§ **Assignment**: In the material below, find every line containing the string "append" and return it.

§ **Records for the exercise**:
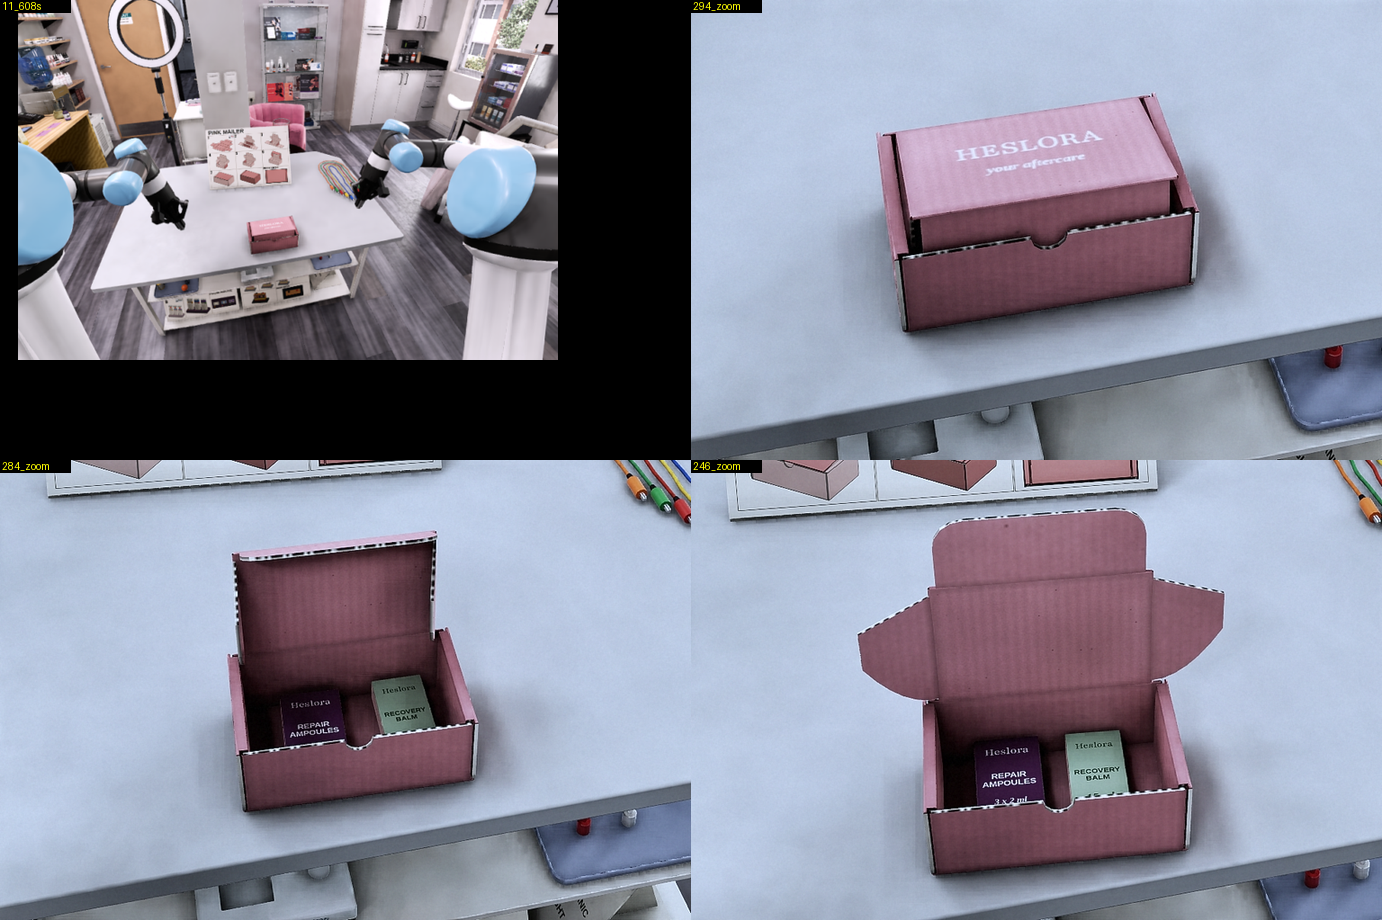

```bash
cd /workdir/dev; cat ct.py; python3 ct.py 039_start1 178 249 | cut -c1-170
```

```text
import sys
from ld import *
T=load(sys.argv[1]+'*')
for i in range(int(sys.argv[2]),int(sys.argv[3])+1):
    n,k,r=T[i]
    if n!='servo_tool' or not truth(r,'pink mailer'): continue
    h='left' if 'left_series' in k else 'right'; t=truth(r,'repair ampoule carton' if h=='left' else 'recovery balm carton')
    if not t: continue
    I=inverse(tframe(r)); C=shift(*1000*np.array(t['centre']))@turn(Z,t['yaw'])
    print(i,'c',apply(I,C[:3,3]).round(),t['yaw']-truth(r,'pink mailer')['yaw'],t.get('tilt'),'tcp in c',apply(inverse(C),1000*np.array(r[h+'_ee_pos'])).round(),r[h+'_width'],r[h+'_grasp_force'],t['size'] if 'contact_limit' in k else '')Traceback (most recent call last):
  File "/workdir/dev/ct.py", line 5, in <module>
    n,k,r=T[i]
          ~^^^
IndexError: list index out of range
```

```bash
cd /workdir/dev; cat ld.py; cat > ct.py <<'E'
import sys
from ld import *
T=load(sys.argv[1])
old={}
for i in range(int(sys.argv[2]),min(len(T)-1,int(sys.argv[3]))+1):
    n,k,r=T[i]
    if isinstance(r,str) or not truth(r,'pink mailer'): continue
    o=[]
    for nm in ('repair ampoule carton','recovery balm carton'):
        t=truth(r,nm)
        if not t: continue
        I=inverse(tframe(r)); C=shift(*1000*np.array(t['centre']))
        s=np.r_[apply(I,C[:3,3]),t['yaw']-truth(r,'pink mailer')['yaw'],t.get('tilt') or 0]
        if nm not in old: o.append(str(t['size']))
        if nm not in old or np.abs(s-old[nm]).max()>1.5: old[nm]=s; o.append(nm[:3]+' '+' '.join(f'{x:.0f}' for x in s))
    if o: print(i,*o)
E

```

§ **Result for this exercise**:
        if nm not in old: o.append(str(t['size']))
        if nm not in old or np.abs(s-old[nm]).max()>1.5: old[nm]=s; o.append(nm[:3]+' '+' '.join(f'{x:.0f}' for x in s))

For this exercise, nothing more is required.